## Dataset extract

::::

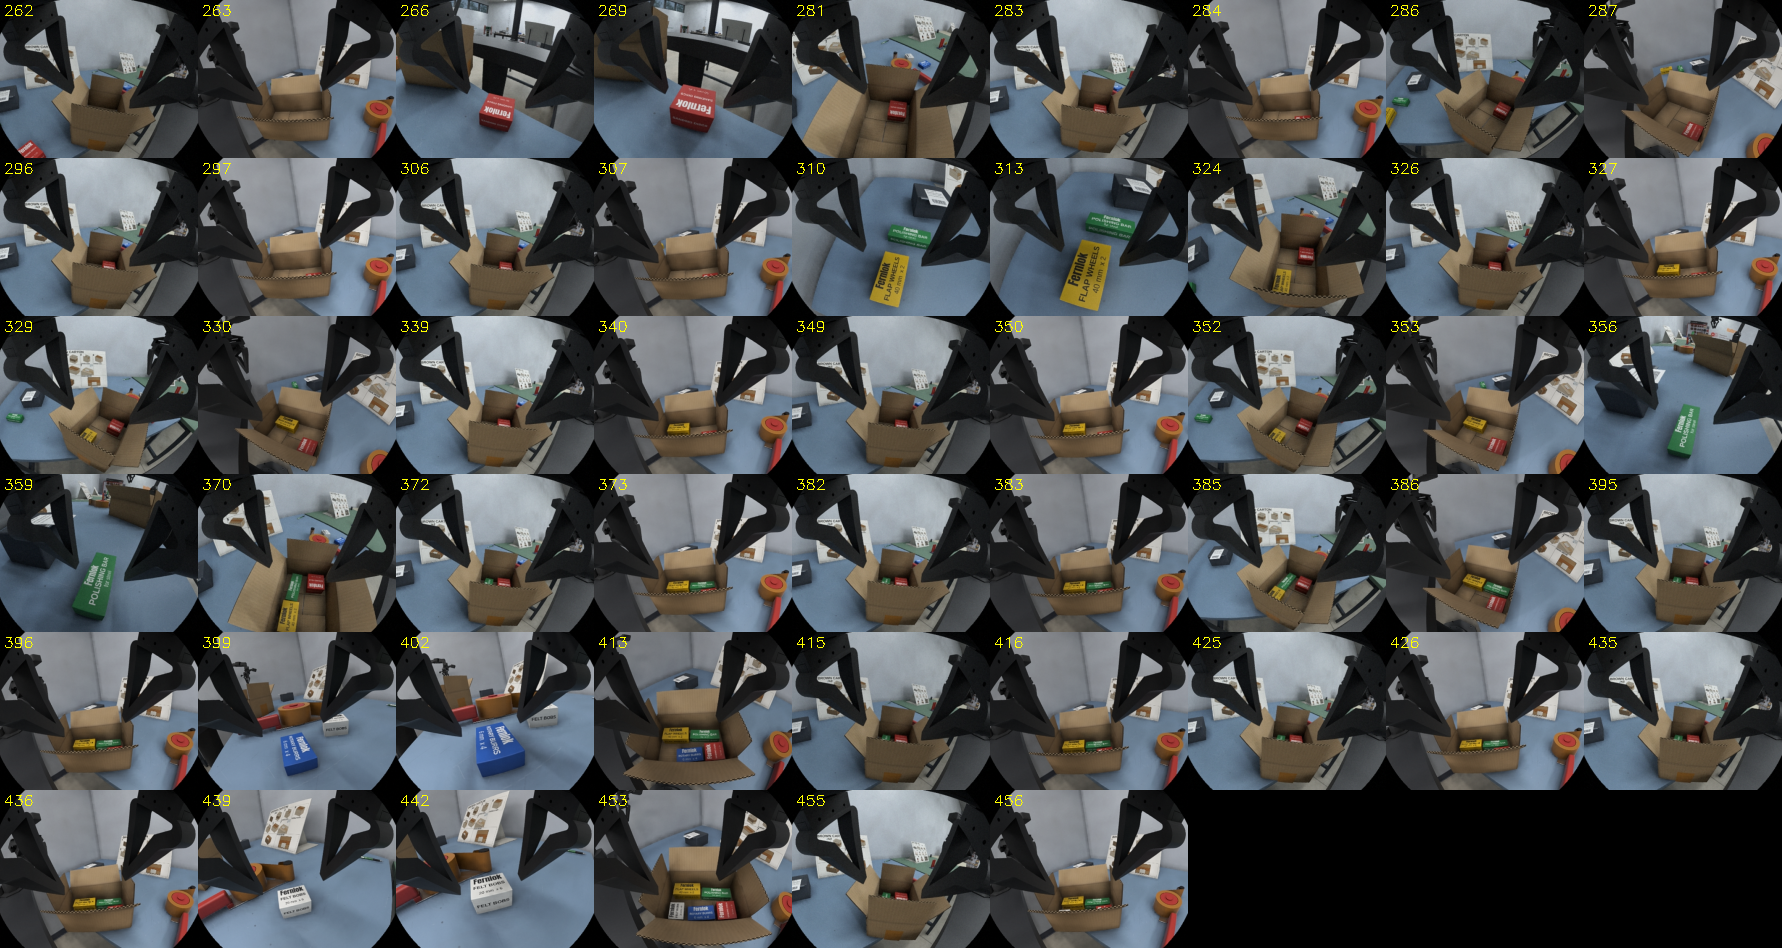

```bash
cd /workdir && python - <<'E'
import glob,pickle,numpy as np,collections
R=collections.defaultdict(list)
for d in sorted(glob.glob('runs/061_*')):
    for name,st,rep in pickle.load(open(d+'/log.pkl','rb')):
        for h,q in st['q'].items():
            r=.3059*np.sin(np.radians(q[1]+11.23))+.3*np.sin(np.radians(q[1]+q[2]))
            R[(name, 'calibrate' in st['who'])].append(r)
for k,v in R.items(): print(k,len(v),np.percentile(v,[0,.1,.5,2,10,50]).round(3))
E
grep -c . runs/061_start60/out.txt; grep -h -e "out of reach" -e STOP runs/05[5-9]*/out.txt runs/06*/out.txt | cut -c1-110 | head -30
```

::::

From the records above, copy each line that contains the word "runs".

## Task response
for d in sorted(glob.glob('runs/061_*')):
grep -c . runs/061_start60/out.txt; grep -h -e "out of reach" -e STOP runs/05[5-9]*/out.txt runs/06*/out.txt | cut -c1-110 | head -30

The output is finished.